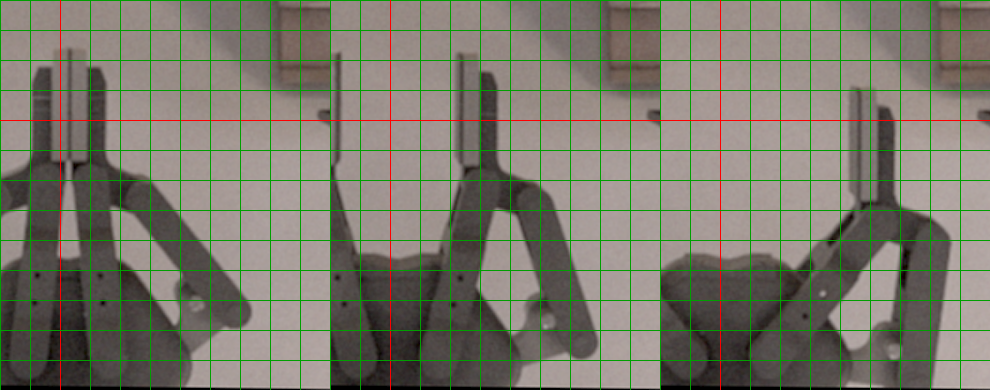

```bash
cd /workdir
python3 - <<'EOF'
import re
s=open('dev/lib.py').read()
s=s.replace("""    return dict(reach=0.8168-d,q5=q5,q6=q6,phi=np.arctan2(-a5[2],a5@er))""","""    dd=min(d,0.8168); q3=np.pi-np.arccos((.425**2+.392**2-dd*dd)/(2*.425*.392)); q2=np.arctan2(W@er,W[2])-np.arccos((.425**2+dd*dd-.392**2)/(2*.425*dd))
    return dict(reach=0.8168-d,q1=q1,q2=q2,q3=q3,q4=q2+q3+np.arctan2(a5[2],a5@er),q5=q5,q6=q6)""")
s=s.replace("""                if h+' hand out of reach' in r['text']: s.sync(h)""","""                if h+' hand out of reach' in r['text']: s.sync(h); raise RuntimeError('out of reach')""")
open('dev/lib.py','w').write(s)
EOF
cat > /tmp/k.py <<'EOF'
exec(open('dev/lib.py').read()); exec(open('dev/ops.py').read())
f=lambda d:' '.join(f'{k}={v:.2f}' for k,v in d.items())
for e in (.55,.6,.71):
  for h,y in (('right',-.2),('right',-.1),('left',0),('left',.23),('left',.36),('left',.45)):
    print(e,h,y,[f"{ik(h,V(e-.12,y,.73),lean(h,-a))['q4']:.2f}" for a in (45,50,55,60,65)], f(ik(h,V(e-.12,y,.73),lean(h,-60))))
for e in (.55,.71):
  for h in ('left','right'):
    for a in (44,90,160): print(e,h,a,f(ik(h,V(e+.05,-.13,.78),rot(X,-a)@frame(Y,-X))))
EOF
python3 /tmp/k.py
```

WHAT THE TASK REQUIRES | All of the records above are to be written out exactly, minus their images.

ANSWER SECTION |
```bash
cd /workdir
python3 - <<'EOF'
import re
s=open('dev/lib.py').read()
s=s.replace("""    return dict(reach=0.8168-d,q5=q5,q6=q6,phi=np.arctan2(-a5[2],a5@er))""","""    dd=min(d,0.8168); q3=np.pi-np.arccos((.425**2+.392**2-dd*dd)/(2*.425*.392)); q2=np.arctan2(W@er,W[2])-np.arccos((.425**2+dd*dd-.392**2)/(2*.425*dd))
    return dict(reach=0.8168-d,q1=q1,q2=q2,q3=q3,q4=q2+q3+np.arctan2(a5[2],a5@er),q5=q5,q6=q6)""")
s=s.replace("""                if h+' hand out of reach' in r['text']: s.sync(h)""","""                if h+' hand out of reach' in r['text']: s.sync(h); raise RuntimeError('out of reach')""")
open('dev/lib.py','w').write(s)
EOF
cat > /tmp/k.py <<'EOF'
exec(open('dev/lib.py').read()); exec(open('dev/ops.py').read())
f=lambda d:' '.join(f'{k}={v:.2f}' for k,v in d.items())
for e in (.55,.6,.71):
  for h,y in (('right',-.2),('right',-.1),('left',0),('left',.23),('left',.36),('left',.45)):
    print(e,h,y,[f"{ik(h,V(e-.12,y,.73),lean(h,-a))['q4']:.2f}" for a in (45,50,55,60,65)], f(ik(h,V(e-.12,y,.73),lean(h,-60))))
for e in (.55,.71):
  for h in ('left','right'):
    for a in (44,90,160): print(e,h,a,f(ik(h,V(e+.05,-.13,.78),rot(X,-a)@frame(Y,-X))))
EOF
python3 /tmp/k.py
```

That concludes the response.